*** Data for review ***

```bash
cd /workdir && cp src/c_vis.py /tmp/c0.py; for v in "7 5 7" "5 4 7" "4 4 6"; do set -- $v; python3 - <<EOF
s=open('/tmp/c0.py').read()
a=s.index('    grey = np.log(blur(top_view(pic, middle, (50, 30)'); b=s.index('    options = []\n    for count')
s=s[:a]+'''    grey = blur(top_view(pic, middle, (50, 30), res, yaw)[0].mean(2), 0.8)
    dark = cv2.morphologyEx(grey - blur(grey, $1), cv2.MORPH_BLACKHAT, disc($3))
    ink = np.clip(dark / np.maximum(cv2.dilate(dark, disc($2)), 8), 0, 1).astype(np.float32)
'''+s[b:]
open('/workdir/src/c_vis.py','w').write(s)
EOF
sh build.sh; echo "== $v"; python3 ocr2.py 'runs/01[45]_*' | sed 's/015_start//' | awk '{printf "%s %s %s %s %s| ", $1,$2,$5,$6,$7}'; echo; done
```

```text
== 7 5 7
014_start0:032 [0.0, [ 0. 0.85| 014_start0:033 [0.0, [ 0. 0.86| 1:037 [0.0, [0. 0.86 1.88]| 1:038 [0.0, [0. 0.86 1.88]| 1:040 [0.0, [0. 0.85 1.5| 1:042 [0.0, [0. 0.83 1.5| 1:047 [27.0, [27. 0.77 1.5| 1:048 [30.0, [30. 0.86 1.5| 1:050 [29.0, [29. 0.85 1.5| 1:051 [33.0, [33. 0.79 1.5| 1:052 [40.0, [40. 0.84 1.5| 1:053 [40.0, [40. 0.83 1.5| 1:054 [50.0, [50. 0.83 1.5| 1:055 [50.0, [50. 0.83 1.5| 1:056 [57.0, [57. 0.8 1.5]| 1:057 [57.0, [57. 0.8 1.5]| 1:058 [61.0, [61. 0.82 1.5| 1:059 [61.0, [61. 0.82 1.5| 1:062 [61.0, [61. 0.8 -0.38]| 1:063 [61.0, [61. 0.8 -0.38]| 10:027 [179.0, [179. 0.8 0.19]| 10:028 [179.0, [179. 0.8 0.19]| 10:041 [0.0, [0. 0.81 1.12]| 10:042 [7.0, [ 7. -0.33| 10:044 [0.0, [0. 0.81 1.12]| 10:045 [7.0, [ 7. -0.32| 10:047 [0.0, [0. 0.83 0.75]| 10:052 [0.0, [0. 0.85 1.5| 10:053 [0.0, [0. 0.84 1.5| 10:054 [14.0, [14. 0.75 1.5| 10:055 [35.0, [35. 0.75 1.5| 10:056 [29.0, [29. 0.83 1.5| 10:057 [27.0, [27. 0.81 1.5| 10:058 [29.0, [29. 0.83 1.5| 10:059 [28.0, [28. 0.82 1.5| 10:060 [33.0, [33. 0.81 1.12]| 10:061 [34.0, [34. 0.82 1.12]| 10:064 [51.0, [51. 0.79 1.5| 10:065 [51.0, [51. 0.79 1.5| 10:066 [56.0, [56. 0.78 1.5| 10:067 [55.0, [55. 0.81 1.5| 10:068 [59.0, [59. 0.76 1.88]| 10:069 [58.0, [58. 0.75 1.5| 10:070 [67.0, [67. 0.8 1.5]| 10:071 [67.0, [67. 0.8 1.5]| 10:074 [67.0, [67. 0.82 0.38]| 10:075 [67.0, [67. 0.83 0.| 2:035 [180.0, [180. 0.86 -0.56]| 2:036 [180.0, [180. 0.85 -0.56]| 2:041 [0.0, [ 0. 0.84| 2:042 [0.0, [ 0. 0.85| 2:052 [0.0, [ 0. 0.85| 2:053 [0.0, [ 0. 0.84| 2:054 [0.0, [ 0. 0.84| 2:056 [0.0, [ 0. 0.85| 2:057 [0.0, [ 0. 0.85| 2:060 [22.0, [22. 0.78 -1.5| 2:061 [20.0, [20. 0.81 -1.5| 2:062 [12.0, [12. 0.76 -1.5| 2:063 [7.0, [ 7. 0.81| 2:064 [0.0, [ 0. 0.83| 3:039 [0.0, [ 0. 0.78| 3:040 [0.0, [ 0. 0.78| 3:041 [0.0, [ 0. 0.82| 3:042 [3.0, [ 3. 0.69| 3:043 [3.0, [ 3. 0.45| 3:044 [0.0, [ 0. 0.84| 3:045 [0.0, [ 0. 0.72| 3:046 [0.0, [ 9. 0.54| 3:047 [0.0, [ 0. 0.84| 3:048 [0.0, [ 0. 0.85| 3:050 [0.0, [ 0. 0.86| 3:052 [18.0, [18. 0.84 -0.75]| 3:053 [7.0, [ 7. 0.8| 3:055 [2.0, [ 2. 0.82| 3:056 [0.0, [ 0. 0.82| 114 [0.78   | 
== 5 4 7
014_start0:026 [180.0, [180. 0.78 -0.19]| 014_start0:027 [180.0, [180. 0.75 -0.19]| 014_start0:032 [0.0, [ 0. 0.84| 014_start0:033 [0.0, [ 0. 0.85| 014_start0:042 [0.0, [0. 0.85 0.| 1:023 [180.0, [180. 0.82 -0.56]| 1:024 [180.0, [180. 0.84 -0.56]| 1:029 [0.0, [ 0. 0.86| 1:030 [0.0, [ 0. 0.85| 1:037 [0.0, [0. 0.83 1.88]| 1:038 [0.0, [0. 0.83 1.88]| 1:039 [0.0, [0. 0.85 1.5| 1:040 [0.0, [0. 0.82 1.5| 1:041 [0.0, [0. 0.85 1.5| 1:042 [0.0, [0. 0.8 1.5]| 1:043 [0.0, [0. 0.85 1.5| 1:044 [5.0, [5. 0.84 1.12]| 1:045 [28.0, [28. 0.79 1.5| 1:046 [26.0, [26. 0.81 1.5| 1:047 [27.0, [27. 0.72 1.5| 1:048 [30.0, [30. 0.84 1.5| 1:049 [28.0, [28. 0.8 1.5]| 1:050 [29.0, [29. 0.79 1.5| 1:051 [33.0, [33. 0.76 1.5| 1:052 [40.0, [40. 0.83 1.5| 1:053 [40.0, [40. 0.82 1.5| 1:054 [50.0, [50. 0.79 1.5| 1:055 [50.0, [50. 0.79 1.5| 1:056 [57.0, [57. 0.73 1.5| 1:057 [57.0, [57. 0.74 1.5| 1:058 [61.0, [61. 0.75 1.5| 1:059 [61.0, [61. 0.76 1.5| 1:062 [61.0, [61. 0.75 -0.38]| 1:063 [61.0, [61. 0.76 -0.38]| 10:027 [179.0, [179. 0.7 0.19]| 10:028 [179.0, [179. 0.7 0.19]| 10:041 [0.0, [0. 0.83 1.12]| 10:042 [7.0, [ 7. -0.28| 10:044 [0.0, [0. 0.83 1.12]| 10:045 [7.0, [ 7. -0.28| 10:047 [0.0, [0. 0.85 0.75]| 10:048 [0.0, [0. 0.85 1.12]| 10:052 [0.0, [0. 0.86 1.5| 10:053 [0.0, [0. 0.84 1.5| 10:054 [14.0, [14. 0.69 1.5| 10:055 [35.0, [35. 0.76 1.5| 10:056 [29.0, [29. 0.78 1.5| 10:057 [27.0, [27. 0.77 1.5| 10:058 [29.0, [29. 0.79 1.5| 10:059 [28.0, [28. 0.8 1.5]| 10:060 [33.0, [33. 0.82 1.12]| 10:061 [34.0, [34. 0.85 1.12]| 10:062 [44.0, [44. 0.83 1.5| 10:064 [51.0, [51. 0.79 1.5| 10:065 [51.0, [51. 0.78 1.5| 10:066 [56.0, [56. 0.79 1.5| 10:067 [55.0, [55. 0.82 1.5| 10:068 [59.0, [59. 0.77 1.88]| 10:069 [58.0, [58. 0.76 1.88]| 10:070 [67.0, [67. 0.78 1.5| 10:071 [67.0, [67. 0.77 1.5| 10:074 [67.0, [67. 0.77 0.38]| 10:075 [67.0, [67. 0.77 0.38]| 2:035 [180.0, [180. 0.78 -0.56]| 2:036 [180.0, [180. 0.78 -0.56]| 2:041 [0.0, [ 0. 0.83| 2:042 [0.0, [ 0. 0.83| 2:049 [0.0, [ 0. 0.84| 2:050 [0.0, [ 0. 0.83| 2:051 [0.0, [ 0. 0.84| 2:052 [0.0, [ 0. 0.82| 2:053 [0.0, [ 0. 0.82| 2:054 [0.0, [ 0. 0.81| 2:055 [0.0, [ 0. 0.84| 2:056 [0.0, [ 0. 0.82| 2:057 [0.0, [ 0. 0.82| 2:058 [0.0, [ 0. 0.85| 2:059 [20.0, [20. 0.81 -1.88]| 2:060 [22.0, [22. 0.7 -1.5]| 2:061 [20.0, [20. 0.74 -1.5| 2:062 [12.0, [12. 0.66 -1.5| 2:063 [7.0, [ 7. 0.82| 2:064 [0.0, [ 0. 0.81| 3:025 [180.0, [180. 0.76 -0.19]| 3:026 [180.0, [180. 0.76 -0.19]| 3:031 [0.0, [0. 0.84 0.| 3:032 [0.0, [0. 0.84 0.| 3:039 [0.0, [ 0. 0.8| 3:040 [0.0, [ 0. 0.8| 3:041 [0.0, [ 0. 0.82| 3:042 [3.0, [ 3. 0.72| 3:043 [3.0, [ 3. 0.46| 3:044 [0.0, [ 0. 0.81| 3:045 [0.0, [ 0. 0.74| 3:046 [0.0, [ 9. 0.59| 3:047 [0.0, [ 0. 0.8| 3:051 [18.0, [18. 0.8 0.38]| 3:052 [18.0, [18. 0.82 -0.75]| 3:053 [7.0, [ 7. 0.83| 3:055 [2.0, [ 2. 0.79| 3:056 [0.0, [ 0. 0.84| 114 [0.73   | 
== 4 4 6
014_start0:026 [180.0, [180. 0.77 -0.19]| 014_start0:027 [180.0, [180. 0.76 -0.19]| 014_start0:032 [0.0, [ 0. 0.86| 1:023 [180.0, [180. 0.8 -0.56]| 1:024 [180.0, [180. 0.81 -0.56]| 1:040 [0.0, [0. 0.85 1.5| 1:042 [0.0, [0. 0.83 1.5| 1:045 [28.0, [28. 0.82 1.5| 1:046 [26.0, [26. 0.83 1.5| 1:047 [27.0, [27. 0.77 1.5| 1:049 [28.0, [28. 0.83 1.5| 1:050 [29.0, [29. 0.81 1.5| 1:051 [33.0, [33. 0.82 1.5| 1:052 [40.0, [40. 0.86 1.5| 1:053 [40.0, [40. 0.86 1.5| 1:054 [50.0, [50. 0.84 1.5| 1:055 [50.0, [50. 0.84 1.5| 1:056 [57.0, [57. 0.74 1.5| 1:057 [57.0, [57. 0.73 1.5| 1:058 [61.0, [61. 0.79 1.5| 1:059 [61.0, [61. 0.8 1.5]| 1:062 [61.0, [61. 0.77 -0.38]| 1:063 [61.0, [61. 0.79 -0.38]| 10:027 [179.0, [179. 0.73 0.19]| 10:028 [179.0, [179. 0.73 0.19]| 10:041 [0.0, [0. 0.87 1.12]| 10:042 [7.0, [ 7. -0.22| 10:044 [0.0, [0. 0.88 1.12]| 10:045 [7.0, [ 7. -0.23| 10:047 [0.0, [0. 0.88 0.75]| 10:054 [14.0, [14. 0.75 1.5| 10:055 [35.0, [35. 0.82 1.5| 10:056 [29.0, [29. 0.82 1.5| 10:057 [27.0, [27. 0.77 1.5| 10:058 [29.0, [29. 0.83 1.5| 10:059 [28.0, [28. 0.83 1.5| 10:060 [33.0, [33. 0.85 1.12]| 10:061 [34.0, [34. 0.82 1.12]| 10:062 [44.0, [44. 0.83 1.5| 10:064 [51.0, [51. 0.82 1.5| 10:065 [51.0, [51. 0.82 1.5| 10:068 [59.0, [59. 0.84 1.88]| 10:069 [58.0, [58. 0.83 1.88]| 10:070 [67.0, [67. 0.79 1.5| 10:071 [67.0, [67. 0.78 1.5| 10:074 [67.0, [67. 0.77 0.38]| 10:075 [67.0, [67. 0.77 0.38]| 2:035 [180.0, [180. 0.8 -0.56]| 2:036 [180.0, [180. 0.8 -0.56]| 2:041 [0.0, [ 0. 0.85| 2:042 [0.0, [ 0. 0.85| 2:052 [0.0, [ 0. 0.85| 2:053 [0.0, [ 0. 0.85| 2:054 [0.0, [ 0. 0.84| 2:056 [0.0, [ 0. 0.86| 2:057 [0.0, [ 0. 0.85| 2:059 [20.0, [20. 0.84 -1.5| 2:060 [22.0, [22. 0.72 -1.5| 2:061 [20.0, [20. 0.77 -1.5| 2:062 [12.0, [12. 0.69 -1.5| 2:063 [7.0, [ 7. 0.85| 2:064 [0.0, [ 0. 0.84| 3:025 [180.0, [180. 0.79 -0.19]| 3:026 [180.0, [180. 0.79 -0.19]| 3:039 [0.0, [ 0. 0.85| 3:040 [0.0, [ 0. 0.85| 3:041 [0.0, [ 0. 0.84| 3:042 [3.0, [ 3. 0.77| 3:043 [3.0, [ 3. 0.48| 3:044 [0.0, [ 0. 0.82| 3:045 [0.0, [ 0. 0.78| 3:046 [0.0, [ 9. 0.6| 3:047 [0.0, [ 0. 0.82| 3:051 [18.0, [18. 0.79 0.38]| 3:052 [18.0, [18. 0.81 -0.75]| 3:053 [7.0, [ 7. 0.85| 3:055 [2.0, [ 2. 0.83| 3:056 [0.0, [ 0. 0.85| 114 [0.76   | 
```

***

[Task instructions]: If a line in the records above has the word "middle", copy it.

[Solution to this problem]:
a=s.index('    grey = np.log(blur(top_view(pic, middle, (50, 30)'); b=s.index('    options = []\n    for count')
s=s[:a]+'''    grey = blur(top_view(pic, middle, (50, 30), res, yaw)[0].mean(2), 0.8)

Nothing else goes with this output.